Dementia is one of the most pressing public health challenges of the 21st century[
1]. Despite decades of research, effective disease-modifying treatments remain elusive, and current therapies provide only modest symptomatic benefit. In this context, accumulating evidence highlights an underused yet promising strategy: preventing dementia by preventing cerebrovascular disease[
2]. Vascular and neurodegenerative pathologies are closely interconnected, both mechanistically and epidemiologically, necessitating an integrated framework for research, prevention, and policy.
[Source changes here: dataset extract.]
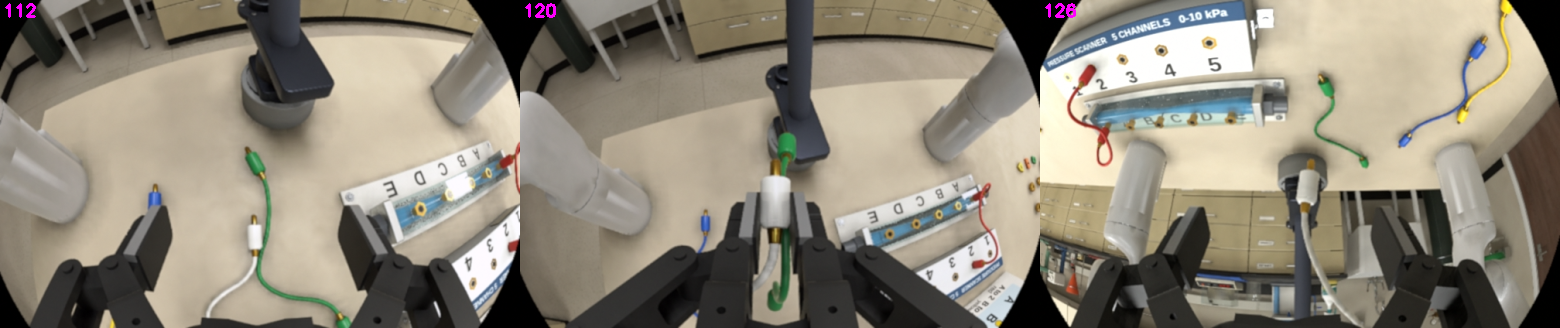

Epidemiological studies have consistently demonstrated that vascular risk factors, including midlife hypertension, diabetes, obesity, and smoking, substantially increase the risk of cognitive impairment and dementia in later life[
3,
4]. These factors exert their greatest effects when present in midlife, underscoring the importance of a life-course perspective on brain health. Findings from the SPRINT-MIND (Systolic Blood Pressure Intervention Trial-Memory and Cognition in Decreased Hypertension)[
5] and FINGER (Finnish Geriatric Intervention Study to Prevent Cognitive Impairment and Disability)[
6] trials provide proof of concept that intensive vascular risk control can reduce the incidence of mild cognitive impairment and slow cognitive decline. From a population health perspective, it is estimated that eliminating cerebrovascular disease could prevent approximately one third of dementia cases[
7].
The biological links between vascular dysfunction and neurodegeneration are increasingly well elucidated. Cerebral small vessel disease, which affects more than 70% of adults over the age of 50[
8], leads to chronic blood-brain barrier disruption, impaired cerebral perfusion, and dysfunction of glio-neuro-vascular unit. These alterations compromise perivascular clearance pathways, promoting amyloid and tau accumulation and thereby lowering the threshold for clinical cognitive impairment. Vascular dysfunction can occur early, even preceding overt cerebrovascular lesions, and may act both directly, by causing ischemic injury such as macro- and microinfarcts, and indirectly, by amplifying neurodegenerative processes.
Neuropathological studies further challenge the traditional dichotomy between “Alzheimer’s disease” and “vascular dementia”. Mixed pathologies are the rule rather than the exception in older adults[
9]: vascular lesions, including macroinfarcts, microinfarcts, arteriolosclerosis, and cerebral amyloid angiopathy, are present in up to half of ageing brains and frequently coexist with amyloid plaques and neurofibrillary tangles. These vascular pathologies act as additive “hits”, lowering the threshold at which neurodegenerative changes lead to clinical manifestations. Notably, many of these vascular changes are clinically silent; covert infarcts, white matter hyperintensities, and cerebral microbleeds are highly prevalent in community populations and can be detected through modern neuroimaging.
This convergence of evidence calls for a fundamental reframing of dementia prevention strategies. First, vascular risk factor control should be recognized as a cornerstone of dementia prevention, through midlife blood pressure control, lifestyle modification, and early detection of small vessel disease. Second, research should adopt the conceptual framework of vascular contributions to cognitive impairment and dementia (VCID)[
7,
10], which integrates vascular and neurodegenerative mechanisms across the disease continuum. Third, early biomarkers of vascular dysfunction, including advanced neuroimaging techniques and biomarkers of blood–brain barrier integrity, should be developed and implemented to identify at-risk individuals before irreversible damage occurs. Finally, public health policies should prioritize vascular brain health, leveraging existing cardiovascular prevention infrastructures to reduce the global burden of dementia.
China’s rapidly ageing population and growing burden of cerebrovascular disease make this integrated approach particularly urgent. Large-scale community cohorts with multimodal imaging and longitudinal follow-up provide unique opportunities to elucidate vascular–neurodegenerative interactions in diverse populations and to develop population-specific prevention strategies.
In summary, the vascular–neurodegenerative interface represents one of the most promising and actionable frontiers in dementia prevention. Shifting the focus from late-stage pathology to early, vascular-targeted interventions across the life course will be essential to achieving the goal of reducing the global dementia burden.